John collaborated with English teacher Tim Ebeling to help students turn the firsthand information they gained from the letters and questionnaires into a book. The students wanted to tell the whole Tuskegee story, including the disturbing similarities between Hitler's racial policies and the United States' racial practices at that time. Their book, The Tuskegee Airmen: Victory at Home and Abroad, includes 230 pages of original research and has sold more than 1,500 copies. William Holton, the historian of the Tuskegee Airmen Oral History Documentation Project, has entered the book and the interviews conducted by the students into the national database as a resource for historians. John noted,An interesting parallel between the perceptions the military had of the airmen 50 years ago and the public's impression of alternative students today was not lost on student Drew Brashaw. Drew commented, "These guys had something to prove. The world didn't believe that black men could fly planes, let alone protect bombers. Sometimes it feels like we have something to prove, too, just because we go to Central. Some people think we're lazy, and won't ever make anything of ourselves."
Not after this expedition.
A World of Difference
These expeditions are not isolated examples of exceptional teachers and gifted students. Expeditionary Learning Schools Outward Bound works with 4,300 teachers and 45,000 students, many of whom are struggling to overcome racial and economic disadvantages. There is, of course, a wide spectrum of implementation as teachers like Laura learn how to design and manage expeditions, but there's one thing all our teachers have discovered: When student work culminates in a genuine product for an authentic audience, it makes a world of difference in student engagement, learning, and achievement.

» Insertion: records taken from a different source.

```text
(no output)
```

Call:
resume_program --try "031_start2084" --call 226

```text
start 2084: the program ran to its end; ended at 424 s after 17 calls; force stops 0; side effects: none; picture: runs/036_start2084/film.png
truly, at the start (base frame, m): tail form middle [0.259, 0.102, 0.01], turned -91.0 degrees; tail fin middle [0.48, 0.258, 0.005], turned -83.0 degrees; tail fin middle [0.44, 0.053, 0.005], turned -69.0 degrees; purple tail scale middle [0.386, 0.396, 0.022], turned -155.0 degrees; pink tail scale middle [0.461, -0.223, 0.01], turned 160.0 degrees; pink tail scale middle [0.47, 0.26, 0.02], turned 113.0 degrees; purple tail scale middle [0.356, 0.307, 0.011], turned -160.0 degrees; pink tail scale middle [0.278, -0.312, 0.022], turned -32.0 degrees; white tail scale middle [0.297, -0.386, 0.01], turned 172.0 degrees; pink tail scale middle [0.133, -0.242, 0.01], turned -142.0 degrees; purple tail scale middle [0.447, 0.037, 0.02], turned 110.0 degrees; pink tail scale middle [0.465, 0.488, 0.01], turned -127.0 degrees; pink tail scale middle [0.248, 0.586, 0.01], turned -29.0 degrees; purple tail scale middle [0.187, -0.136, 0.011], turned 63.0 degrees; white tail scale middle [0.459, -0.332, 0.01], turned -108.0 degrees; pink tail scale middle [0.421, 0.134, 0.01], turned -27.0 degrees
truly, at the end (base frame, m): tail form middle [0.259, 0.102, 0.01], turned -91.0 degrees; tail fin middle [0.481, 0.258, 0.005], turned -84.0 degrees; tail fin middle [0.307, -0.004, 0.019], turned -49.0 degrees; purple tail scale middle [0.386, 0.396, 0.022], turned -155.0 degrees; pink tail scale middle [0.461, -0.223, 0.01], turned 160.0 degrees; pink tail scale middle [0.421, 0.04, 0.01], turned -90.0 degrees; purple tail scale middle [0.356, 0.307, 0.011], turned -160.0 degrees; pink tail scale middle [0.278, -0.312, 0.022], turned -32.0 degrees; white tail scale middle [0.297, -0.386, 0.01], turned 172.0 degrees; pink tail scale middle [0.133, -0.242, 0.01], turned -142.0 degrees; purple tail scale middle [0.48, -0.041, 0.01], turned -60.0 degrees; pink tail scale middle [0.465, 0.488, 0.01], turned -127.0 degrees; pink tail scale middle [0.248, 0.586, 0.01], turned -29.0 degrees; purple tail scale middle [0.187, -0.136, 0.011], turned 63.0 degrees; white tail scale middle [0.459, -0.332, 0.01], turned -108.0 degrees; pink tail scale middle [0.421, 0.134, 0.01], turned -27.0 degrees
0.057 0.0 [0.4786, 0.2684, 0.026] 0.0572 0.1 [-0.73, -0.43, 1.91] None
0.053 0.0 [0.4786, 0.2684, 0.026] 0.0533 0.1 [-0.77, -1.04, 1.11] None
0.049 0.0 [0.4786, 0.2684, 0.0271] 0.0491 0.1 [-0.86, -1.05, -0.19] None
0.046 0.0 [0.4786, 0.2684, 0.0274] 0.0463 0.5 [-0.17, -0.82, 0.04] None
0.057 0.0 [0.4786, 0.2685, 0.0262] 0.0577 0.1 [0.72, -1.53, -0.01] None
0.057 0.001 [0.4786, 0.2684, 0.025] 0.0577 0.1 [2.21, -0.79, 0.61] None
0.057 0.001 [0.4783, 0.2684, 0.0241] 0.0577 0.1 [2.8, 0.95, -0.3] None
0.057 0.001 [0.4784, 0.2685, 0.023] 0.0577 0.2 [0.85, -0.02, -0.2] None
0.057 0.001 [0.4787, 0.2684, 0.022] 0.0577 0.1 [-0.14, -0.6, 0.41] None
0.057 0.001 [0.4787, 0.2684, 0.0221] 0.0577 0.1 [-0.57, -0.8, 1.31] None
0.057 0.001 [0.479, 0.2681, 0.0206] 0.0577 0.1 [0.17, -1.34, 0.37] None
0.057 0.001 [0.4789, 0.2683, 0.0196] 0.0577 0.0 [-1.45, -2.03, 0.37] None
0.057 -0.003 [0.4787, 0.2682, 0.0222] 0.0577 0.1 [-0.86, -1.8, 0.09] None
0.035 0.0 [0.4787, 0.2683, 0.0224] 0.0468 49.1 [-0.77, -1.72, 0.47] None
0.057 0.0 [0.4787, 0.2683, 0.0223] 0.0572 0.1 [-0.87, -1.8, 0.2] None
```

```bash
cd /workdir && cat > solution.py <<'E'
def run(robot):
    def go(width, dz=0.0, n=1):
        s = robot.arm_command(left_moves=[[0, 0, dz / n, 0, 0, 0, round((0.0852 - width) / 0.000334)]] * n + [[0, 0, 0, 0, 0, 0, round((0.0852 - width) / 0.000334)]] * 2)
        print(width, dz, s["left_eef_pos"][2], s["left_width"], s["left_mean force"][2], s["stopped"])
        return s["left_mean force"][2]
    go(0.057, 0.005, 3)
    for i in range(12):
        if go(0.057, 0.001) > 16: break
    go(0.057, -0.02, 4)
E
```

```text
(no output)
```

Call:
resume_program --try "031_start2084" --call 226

At Expeditionary Learning, we have a growing archive of more than 400 authentic products, including biographies of nursing home residents, field guides to neighborhood flora and fauna, water study presentations to city councils, portraits of recent refugees from war-torn countries, geological guides to regional landforms, theme-based calendars on everything from fitness to civil rights heroes, and alternative energy reports to school committees, to name a few. These products show what students can accomplish when we give them meaningful projects and the right support. When students work on curriculum standards in the context of producing a genuine product for an authentic audience, the result is enhanced achievement in content-area knowledge, literacy, craftsmanship, and character.